岡部:門脇さんや田中さんにも「慣れました」と言えるようになったのはつい最近(取材は2月上旬)なんですよ。

──「ちょっとご飯いきましょう」みたいな。

岡部:それはないですけど(笑)。最初はね、田中さんと距離があったんですよ。でも彼とは役柄上、共演するシーンが多くて「なんかしゃべらなあかん」と思って「今日、天気がいいですねえ」「田中さん、散髪はどこに行かれます?」とか、無理に話題を作っていました。本当はそんな話を聞きたいわけじゃないんですけど。最初は僕にも(小野田の)“ノリ”がなかった。役さえ掴めていないのに、会話も弾むわけがない。でも最近は何も話さなくても一緒にいられるな、と思えるようになりました。
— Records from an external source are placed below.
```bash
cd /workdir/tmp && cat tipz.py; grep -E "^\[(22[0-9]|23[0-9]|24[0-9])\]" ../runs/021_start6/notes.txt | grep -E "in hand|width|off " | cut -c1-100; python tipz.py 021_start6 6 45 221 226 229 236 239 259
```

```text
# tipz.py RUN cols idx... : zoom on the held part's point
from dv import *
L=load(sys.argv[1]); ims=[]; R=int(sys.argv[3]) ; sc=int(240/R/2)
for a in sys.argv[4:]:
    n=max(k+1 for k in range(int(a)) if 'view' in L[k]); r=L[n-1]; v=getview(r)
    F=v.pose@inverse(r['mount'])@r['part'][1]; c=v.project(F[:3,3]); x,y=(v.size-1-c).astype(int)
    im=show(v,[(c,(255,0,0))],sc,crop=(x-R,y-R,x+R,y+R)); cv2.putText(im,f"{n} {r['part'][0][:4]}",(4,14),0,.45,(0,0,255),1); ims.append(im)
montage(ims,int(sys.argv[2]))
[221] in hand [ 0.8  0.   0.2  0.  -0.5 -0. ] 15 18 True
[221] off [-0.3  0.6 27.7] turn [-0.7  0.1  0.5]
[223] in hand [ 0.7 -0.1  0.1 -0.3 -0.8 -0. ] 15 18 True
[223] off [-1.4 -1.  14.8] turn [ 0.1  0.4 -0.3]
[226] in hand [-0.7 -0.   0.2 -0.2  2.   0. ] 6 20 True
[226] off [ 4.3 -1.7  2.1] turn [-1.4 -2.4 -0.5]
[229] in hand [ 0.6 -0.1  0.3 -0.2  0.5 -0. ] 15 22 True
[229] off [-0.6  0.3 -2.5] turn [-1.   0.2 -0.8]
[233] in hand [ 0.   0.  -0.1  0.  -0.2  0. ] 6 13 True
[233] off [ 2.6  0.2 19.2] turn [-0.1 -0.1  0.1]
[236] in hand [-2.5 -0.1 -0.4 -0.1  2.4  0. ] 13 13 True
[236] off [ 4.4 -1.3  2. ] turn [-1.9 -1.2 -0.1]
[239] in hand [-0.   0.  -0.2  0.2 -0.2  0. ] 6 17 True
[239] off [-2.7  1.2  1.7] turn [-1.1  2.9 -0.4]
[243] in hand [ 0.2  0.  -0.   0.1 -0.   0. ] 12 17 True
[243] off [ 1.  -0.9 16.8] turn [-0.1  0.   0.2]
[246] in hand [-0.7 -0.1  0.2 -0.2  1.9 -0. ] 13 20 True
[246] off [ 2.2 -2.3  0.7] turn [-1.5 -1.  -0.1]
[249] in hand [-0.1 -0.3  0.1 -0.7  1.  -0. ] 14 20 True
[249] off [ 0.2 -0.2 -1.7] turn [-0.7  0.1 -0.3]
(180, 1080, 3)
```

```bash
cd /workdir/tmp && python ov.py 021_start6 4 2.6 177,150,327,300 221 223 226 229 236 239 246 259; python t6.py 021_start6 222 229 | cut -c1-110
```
──お話を伺っていると、岡部さん、ベテランでいらっしゃるのに不安を抱えながら現場に入っていくタイプですか?

岡部:もう(現場は)たいがい不安ですね。違う作品なんですけど、阿部寛さんと共演したことがあって。事前に僕と10歳違いで、同じ誕生日だっていうことを知っていたんです。そのことを阿部さんにお話したいと思ったんですけど、言えない。なぜなら僕が緊張していたし、うまく芝居ができなかったらみっともないと思ってしまうから。ちゃんと芝居が成功してから初めて話せるんです。

(撮影/横田紋子)

「格好をつけて、賢そうなことを言わんようにしておこうとだけは決めてきた」(撮影/横田紋子)

──不安というよりは、すごく誠実なのでは? という印象を持ちます。

岡部:それならいいんですけど。今日もね、僕、取材を受けるのがめちゃくちゃ緊張していたんですよ。でも格好をつけて、賢そうなことを言わんようにしておこうとだけは決めてきたんです。僕、A型ですし、不安がりなところはずっと変わらないと思うんです。でも芝居に関しては、今、ノレている、やれている、面白く感じていることを続けていければいいと思っています。

 40代になる前に「人気者になることをあきらめよう」と考えたところで舞い込んできた、去年から続く運ですしね。この考えにたどり着くまでの人生、ずっと他力本願だったんですよ。自分の人生なのに“決定”をしてこなかった。それが生まれて初めて“決定”をしたら、葛西、村井、小野田役が巡ってきた。ならこのまま、運に任せてやろうと思っています。

──では最後に。『リバーサルオーケストラ』の小野田役は最終回に向けて、大活躍はあるのでしょうか?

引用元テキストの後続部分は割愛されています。